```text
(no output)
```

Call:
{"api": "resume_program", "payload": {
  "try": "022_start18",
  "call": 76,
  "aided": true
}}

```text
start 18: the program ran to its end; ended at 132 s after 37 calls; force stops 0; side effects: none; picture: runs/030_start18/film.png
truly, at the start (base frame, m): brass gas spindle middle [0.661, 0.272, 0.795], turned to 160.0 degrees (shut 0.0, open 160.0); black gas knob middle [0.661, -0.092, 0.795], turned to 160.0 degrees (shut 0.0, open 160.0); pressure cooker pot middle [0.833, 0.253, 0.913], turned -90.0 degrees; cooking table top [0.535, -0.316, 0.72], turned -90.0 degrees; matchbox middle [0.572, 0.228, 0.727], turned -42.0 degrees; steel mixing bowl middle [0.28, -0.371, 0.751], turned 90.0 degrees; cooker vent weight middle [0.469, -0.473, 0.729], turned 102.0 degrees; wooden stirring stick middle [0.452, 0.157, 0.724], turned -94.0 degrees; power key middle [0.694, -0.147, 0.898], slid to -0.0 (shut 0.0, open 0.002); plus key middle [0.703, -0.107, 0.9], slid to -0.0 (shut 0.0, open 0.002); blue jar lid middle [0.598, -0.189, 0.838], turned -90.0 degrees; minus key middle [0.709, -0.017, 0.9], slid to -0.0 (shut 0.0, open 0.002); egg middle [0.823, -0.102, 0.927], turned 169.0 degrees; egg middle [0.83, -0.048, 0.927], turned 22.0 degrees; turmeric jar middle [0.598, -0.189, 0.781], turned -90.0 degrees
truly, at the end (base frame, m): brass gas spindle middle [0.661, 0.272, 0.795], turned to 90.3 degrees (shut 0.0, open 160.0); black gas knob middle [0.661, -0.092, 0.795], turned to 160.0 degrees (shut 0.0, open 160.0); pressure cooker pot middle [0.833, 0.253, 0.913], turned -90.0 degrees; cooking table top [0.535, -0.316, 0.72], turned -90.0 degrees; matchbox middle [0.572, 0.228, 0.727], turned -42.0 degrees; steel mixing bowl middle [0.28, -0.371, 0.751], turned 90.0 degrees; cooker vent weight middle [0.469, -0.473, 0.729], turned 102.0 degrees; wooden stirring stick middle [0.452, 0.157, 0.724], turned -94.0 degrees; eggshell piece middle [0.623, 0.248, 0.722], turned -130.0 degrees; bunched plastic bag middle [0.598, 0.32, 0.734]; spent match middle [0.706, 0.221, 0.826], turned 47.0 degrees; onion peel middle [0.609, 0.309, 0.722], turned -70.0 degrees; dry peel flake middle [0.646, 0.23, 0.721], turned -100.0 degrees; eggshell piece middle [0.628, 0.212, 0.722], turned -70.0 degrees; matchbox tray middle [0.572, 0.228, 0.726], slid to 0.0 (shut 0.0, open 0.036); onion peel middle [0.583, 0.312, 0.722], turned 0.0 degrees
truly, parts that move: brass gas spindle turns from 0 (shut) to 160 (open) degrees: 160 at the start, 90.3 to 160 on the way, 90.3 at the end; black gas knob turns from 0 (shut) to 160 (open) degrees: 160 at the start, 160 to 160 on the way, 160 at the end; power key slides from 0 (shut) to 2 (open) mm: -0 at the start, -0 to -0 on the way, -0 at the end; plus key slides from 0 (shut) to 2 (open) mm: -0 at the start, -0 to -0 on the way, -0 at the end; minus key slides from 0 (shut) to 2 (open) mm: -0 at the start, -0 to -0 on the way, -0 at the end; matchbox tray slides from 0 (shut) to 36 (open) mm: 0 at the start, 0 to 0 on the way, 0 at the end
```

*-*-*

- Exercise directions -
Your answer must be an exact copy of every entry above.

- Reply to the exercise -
```text
(no output)
```

Call:
{"api": "resume_program", "payload": {
  "try": "022_start18",
  "call": 76,
  "aided": true
}}

```text
start 18: the program ran to its end; ended at 132 s after 37 calls; force stops 0; side effects: none; picture: runs/030_start18/film.png
truly, at the start (base frame, m): brass gas spindle middle [0.661, 0.272, 0.795], turned to 160.0 degrees (shut 0.0, open 160.0); black gas knob middle [0.661, -0.092, 0.795], turned to 160.0 degrees (shut 0.0, open 160.0); pressure cooker pot middle [0.833, 0.253, 0.913], turned -90.0 degrees; cooking table top [0.535, -0.316, 0.72], turned -90.0 degrees; matchbox middle [0.572, 0.228, 0.727], turned -42.0 degrees; steel mixing bowl middle [0.28, -0.371, 0.751], turned 90.0 degrees; cooker vent weight middle [0.469, -0.473, 0.729], turned 102.0 degrees; wooden stirring stick middle [0.452, 0.157, 0.724], turned -94.0 degrees; power key middle [0.694, -0.147, 0.898], slid to -0.0 (shut 0.0, open 0.002); plus key middle [0.703, -0.107, 0.9], slid to -0.0 (shut 0.0, open 0.002); blue jar lid middle [0.598, -0.189, 0.838], turned -90.0 degrees; minus key middle [0.709, -0.017, 0.9], slid to -0.0 (shut 0.0, open 0.002); egg middle [0.823, -0.102, 0.927], turned 169.0 degrees; egg middle [0.83, -0.048, 0.927], turned 22.0 degrees; turmeric jar middle [0.598, -0.189, 0.781], turned -90.0 degrees
truly, at the end (base frame, m): brass gas spindle middle [0.661, 0.272, 0.795], turned to 90.3 degrees (shut 0.0, open 160.0); black gas knob middle [0.661, -0.092, 0.795], turned to 160.0 degrees (shut 0.0, open 160.0); pressure cooker pot middle [0.833, 0.253, 0.913], turned -90.0 degrees; cooking table top [0.535, -0.316, 0.72], turned -90.0 degrees; matchbox middle [0.572, 0.228, 0.727], turned -42.0 degrees; steel mixing bowl middle [0.28, -0.371, 0.751], turned 90.0 degrees; cooker vent weight middle [0.469, -0.473, 0.729], turned 102.0 degrees; wooden stirring stick middle [0.452, 0.157, 0.724], turned -94.0 degrees; eggshell piece middle [0.623, 0.248, 0.722], turned -130.0 degrees; bunched plastic bag middle [0.598, 0.32, 0.734]; spent match middle [0.706, 0.221, 0.826], turned 47.0 degrees; onion peel middle [0.609, 0.309, 0.722], turned -70.0 degrees; dry peel flake middle [0.646, 0.23, 0.721], turned -100.0 degrees; eggshell piece middle [0.628, 0.212, 0.722], turned -70.0 degrees; matchbox tray middle [0.572, 0.228, 0.726], slid to 0.0 (shut 0.0, open 0.036); onion peel middle [0.583, 0.312, 0.722], turned 0.0 degrees
truly, parts that move: brass gas spindle turns from 0 (shut) to 160 (open) degrees: 160 at the start, 90.3 to 160 on the way, 90.3 at the end; black gas knob turns from 0 (shut) to 160 (open) degrees: 160 at the start, 160 to 160 on the way, 160 at the end; power key slides from 0 (shut) to 2 (open) mm: -0 at the start, -0 to -0 on the way, -0 at the end; plus key slides from 0 (shut) to 2 (open) mm: -0 at the start, -0 to -0 on the way, -0 at the end; minus key slides from 0 (shut) to 2 (open) mm: -0 at the start, -0 to -0 on the way, -0 at the end; matchbox tray slides from 0 (shut) to 36 (open) mm: 0 at the start, 0 to 0 on the way, 0 at the end
```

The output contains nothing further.